The one-eyed god standing unseen in the throne room was furious. Ignorance was ever the enemy, and the Errant understood that he was under assault. By Chancellor Triban Gnol. By Hannan Mosag. The clash of these two forces of the empire was something that the Emperor on his throne barely sensed-the Errant was sure of that. Rhulad was trapped in his own cage of emotions, terror wielding all its instruments of torture, poking, jabbing, twisting deep. Yet the Errant had witnessed with clear eyes-no, a clear eye-in the fraught audience now past, just how vicious this battle was becoming.

But 1 cannot fathom their secrets. Neither Triban Gnol’s nor Hannan Mosag’s. This is my realm. Mine!

He might renew one old path. The one leading into the Chancellor’s bedroom. But even then, when that relationship had been in fullest bloom, Triban Gnol held to his secrets. Sinking into his various personas of innocent victim and wide-eyed child, he had become little more than a simpleton when with the Errant-with Turudal Brizad, the Consort to the Queen, who never grew old-and would not be moved from the games he so needed. No, that would not work, because it never had.

Was there any other way to the Chancellor?

Even now, Triban Gnol was a godless creature. Not one to bend knee to the Errant. So that path, too, was closed. I could simply follow him. Everywhere. Piece together his scheme by listening to the orders he delivers, by reading the missives he despatches. By hoping he talks in his sleep. Abyss below!
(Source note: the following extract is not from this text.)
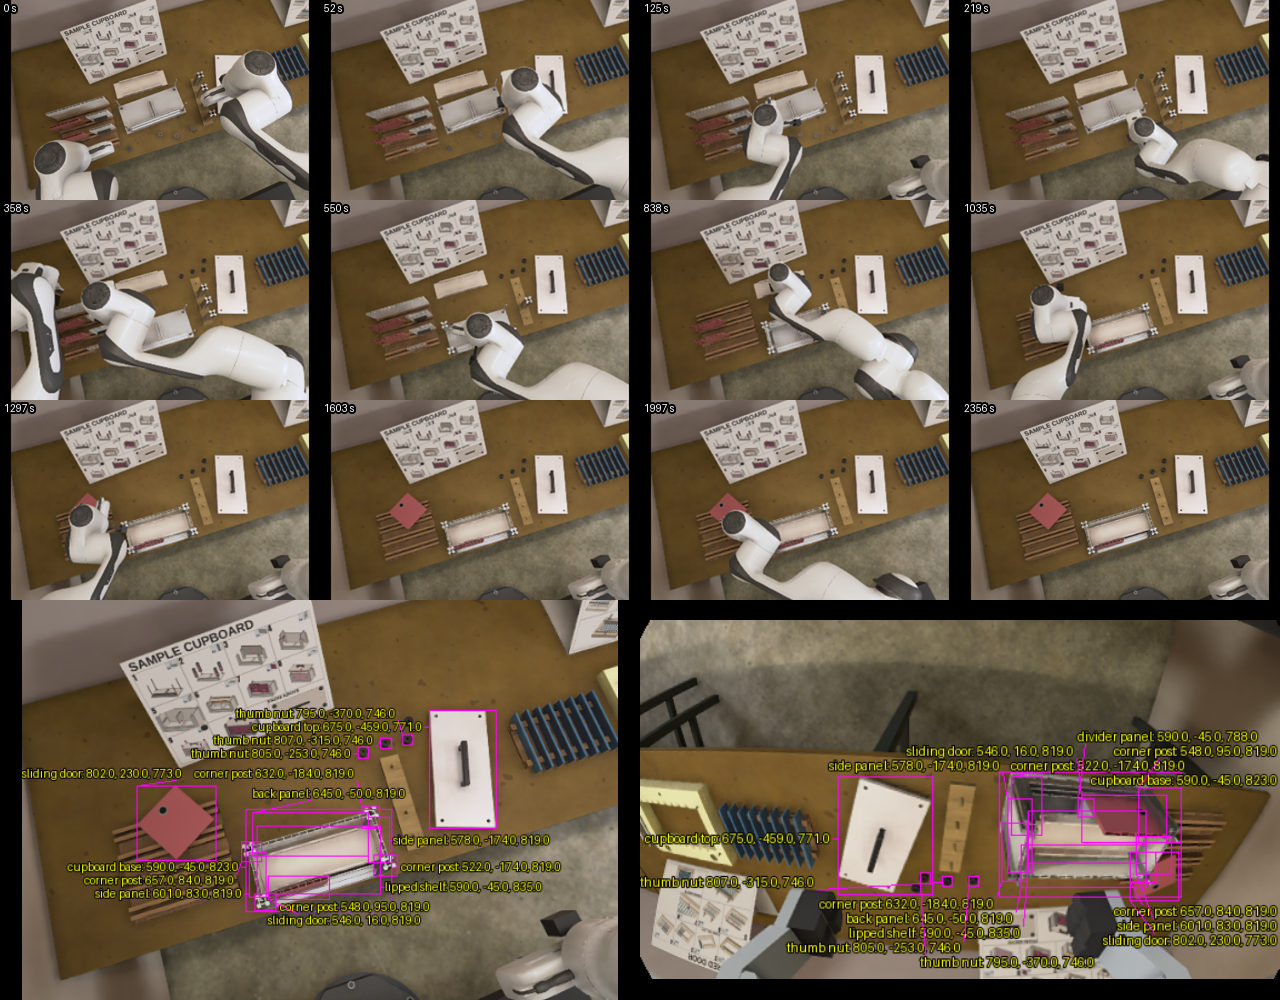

Furious, indeed. At his own growing panic as the convergence drew ever closer. His knowledge was no better when it came to Hannan Mosag, although some details were beyond dissembling. The power of the Crippled God, for one. Yet even there, the Warlock King was no simple servant, no mindless slave to that chaotic promise. He had sought the sword now in Rhulad’s hands, after all. As with any other god, the Fallen One played no favourites. First to arrive at the altar… No, Hannan Mosag would hold to no delusions there.

The Errant glanced once more at Rhulad, this Emperor of a Thousand Deaths. The fool, for all his bulk, now sat on that throne in painful insignificance-so obvious it hurt to just look at him. Alone in this vast domed chamber, the thousand deaths refracted into ten thousand flinches in those glittering eyes.

The Chancellor and his retinue were gone. The Ceda away with his broken handful as well. Not a guard in sight, yet Rhulad remained. Sitting, burnished coins gleaming. And on his face all that had been private, unrevealed, was now loosed in expressive array. All the pathos, the abject hauntings-the Errant had seen, had always seen, in face after face spanning too many years to count, the divide of the soul, the difference between the face that knew it was being watched, and the face that believed in its solitude. Bifurcation. And he had witnessed when inside crawled outside to a seemingly unseeing world.